"Where is Claude?" the judge asked, as his wife and two girls took their places at the table. They all remained standing, for the judge held to the custom which his father before him had observed, of waiting until every member of his family was present before sitting down to the table.
"He was invited out to a card-party at the Carltons'," said Mrs. Vernon, slowly.
The judge frowned, but said nothing. They all sat down, and Mrs. Vernon looked carefully across the table at her husband. It was then that she spoke of his look of care, greater, it seemed to her, than usual.
"Have you had a trying day, John?" asked Mrs. Vernon, a little timidly. She did not often venture to question her husband about his duties as judge.
"Yes," Judge Vernon answered, almost curtly. Then he looked across at his wife, and went on in a different tone. "The fact is, Eliza, the condition of affairs out at Freetown is getting desperate.

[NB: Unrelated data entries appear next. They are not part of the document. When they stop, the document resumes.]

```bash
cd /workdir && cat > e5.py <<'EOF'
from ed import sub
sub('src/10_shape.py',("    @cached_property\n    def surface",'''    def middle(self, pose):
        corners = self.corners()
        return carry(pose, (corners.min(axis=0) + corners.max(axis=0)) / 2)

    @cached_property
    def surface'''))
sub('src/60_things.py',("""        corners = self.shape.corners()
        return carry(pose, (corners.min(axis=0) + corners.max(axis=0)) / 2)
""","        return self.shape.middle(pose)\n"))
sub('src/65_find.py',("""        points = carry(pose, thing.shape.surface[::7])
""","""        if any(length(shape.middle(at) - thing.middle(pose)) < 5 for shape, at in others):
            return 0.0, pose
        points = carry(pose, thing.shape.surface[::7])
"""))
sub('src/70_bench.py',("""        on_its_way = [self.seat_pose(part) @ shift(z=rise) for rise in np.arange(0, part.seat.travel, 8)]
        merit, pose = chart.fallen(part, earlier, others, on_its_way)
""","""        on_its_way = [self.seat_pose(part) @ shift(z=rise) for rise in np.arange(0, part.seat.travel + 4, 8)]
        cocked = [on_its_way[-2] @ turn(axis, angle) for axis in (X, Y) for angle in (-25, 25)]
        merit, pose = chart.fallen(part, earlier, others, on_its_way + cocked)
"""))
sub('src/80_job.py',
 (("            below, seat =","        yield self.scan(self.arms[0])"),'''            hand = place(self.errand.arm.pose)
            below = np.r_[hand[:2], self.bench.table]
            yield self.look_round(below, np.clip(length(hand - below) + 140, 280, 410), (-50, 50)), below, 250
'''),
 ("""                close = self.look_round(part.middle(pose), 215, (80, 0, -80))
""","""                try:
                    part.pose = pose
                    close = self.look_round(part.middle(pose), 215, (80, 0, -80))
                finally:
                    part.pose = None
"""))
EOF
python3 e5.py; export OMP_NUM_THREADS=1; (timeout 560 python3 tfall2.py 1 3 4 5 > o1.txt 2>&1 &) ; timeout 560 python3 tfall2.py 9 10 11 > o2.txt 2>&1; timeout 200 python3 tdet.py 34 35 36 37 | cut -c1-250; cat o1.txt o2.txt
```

To-day I sentenced one of the boys from that district to twenty years for a shooting affray. That makes over fifteen criminal cases from that neighborhood in two weeks. Crime and rowdyism of every description seem to be on the increase there."
"Why don't you double up the sentences, father?" asked one of the girls, a stylishly dressed young woman.
Judge Vernon looked at her, and smiled slightly.
"I'm afraid that doubling the sentences is not the cure for the crimes committed. In fact, Isabel, I am afraid that the heavier the sentence, the more the convicted criminals are regarded as heroes by their companions and so regard themselves."
"There ought to be some law to prevent the dreadful state of things in Freetown," said Winifred, the other girl, a little younger than her sister. "Claude was telling me the other day that the hardest, worst elements in the city are crowded into Freetown, and that it isn't safe to walk through it after midnight. Just think of it! Right near the best residence part of the city, too. I think there ought to be a law compelling those folks to sell out to the white people!" continued Winifred, whose ideas of law were somewhat vague and general.
"I'm afraid they are there to stay," said Judge Vernon, absently. He seemed to be brooding over something, and even the light-minded Isabel was afraid to interrupt her somewhat stern father when he looked that way. He did not speak for some time, and then, as the girls were talking over a theatre party to be formed for an evening of that week, Judge Vernon suddenly asked again about his son.